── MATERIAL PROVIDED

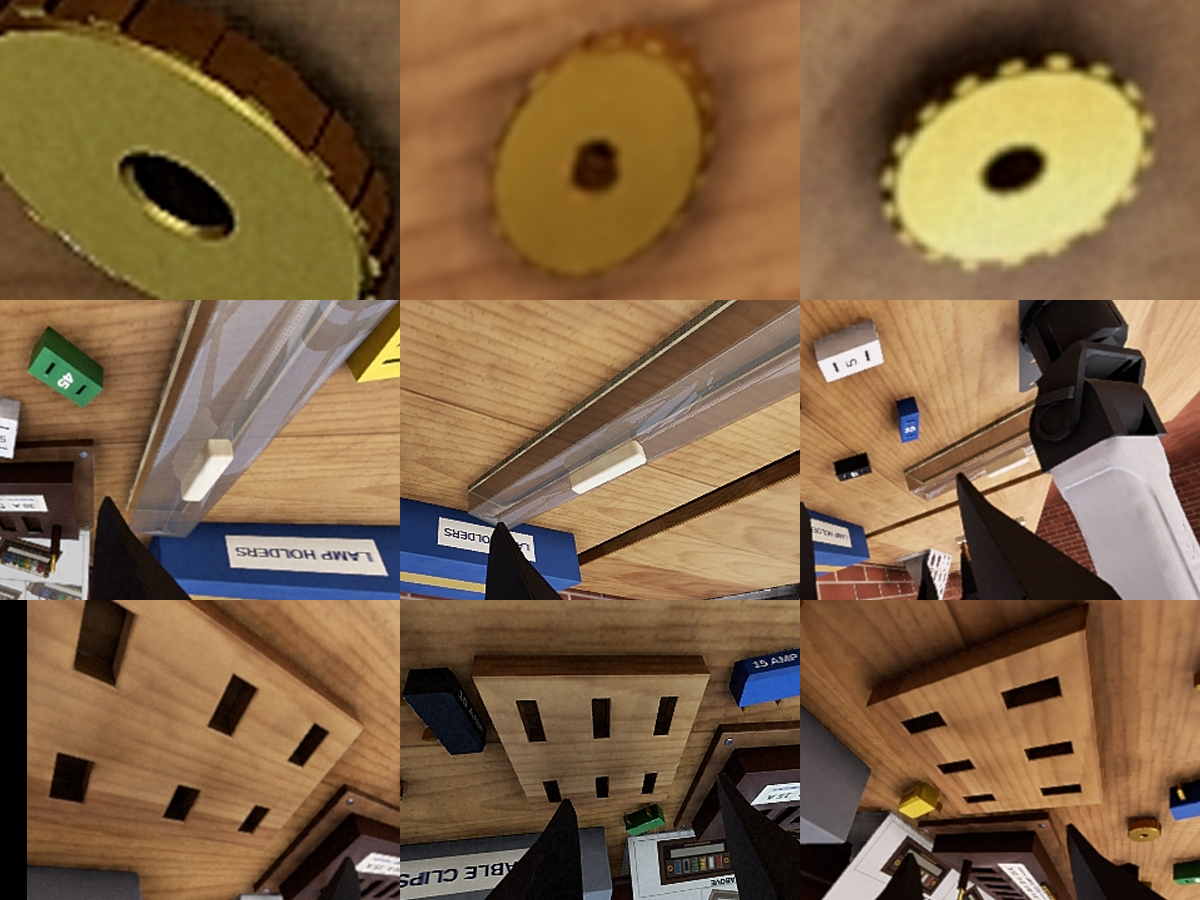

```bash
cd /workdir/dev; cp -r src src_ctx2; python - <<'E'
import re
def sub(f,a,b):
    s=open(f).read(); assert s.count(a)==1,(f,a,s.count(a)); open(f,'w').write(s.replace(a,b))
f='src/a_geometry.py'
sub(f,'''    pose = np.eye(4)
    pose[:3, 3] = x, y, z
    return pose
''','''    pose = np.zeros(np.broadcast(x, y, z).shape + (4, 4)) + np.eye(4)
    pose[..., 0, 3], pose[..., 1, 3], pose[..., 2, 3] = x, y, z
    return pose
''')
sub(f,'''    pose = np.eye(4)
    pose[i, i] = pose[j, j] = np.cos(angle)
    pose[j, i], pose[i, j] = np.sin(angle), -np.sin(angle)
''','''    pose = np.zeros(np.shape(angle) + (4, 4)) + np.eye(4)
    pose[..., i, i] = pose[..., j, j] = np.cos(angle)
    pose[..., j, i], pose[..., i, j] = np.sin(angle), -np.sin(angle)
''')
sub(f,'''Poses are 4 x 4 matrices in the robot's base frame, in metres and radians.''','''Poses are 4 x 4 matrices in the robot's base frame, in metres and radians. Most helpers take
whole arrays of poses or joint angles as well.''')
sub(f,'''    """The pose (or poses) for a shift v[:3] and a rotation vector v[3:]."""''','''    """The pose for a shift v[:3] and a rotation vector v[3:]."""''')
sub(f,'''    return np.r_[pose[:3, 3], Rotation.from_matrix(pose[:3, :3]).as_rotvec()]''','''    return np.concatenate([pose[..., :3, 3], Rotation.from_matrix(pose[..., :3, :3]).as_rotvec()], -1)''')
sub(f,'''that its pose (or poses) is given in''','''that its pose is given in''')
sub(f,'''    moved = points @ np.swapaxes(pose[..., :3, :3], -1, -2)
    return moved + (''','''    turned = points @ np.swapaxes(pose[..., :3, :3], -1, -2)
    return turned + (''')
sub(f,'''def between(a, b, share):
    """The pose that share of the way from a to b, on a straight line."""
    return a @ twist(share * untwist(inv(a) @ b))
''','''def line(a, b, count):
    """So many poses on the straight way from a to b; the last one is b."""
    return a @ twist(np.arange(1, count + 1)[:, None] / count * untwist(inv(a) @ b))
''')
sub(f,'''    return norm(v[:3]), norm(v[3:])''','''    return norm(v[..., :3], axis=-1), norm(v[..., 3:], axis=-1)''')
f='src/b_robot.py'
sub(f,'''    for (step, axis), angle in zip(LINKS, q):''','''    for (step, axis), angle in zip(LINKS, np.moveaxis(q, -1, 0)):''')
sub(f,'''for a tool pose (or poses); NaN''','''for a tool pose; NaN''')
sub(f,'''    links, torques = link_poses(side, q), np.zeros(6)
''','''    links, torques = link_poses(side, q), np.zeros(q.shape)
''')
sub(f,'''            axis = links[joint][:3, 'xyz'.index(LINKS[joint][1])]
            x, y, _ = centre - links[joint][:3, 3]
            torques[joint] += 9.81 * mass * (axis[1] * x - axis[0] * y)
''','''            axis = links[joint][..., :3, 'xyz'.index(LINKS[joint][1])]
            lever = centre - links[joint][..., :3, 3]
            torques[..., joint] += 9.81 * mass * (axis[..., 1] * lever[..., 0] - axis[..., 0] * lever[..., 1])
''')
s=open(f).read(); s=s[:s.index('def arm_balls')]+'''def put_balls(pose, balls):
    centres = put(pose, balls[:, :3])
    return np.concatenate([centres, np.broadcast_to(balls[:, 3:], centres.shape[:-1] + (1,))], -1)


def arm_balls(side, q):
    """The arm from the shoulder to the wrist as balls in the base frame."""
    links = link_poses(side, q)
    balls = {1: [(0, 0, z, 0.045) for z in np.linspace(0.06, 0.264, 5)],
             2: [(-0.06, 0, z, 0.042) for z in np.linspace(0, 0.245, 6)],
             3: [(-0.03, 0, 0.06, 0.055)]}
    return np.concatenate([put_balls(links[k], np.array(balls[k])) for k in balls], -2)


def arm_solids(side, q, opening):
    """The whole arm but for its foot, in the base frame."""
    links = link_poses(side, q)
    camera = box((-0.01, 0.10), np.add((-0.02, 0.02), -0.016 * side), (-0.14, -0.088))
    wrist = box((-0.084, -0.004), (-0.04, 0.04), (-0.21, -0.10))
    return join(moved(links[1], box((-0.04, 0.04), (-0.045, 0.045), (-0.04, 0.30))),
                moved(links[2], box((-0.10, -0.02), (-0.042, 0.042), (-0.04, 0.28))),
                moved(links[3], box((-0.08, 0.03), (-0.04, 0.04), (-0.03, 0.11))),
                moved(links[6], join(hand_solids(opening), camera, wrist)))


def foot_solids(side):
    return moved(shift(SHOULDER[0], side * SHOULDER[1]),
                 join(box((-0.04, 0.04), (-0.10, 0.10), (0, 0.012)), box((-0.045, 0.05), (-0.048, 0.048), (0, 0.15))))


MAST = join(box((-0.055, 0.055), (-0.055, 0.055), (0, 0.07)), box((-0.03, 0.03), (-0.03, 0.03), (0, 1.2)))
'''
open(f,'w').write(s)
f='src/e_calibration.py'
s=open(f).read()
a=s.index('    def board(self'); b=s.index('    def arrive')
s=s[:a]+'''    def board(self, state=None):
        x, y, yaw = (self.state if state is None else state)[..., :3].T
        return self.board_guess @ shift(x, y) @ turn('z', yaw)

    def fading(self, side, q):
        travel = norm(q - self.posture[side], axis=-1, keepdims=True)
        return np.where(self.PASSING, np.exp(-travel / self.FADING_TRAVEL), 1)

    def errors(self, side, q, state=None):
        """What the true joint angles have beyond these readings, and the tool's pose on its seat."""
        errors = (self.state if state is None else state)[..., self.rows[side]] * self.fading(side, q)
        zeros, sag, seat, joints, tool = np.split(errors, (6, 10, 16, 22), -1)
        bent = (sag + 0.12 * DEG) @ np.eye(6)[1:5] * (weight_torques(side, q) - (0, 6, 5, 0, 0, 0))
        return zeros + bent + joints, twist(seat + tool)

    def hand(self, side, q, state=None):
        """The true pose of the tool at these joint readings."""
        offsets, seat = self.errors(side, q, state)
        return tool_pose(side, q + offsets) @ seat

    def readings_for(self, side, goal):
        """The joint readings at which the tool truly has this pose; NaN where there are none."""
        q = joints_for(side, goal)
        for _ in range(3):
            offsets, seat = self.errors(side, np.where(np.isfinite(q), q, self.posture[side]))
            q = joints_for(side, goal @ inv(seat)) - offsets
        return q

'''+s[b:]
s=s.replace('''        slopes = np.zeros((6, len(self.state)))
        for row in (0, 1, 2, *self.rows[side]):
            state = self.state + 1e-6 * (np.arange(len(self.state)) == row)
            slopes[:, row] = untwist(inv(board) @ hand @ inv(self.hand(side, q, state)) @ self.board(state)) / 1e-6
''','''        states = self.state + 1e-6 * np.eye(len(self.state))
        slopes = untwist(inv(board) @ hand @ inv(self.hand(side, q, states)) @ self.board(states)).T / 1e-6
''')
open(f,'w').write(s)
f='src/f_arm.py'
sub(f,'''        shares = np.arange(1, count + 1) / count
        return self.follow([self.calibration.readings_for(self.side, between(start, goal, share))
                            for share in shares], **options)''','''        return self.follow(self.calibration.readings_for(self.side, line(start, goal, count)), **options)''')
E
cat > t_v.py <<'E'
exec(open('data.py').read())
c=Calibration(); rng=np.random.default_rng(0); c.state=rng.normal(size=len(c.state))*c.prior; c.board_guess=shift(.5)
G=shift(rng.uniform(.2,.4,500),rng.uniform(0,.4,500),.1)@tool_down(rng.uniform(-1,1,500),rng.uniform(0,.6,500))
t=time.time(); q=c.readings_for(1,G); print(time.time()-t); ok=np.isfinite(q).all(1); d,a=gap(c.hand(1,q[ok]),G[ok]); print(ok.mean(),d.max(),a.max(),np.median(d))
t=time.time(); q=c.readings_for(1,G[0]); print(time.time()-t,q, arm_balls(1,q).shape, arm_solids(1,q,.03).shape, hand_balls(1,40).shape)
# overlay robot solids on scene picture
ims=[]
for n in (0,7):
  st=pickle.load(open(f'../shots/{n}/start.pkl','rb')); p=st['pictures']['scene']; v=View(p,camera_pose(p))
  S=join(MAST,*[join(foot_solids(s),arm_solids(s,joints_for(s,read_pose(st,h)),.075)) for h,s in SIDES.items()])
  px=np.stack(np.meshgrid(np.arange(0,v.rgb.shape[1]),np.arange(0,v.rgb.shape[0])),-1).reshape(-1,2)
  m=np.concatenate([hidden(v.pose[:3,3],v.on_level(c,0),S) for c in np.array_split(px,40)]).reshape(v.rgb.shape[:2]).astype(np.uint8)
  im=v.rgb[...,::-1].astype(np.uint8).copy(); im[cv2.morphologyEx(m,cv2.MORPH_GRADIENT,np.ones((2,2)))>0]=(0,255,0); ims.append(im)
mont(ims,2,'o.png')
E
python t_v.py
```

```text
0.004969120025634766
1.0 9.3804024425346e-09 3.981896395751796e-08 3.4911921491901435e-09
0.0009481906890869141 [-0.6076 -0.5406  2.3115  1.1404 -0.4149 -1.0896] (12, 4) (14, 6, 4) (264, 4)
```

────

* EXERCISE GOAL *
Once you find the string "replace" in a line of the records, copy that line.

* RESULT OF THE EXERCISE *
    s=open(f).read(); assert s.count(a)==1,(f,a,s.count(a)); open(f,'w').write(s.replace(a,b))
s=s.replace('''        slopes = np.zeros((6, len(self.state)))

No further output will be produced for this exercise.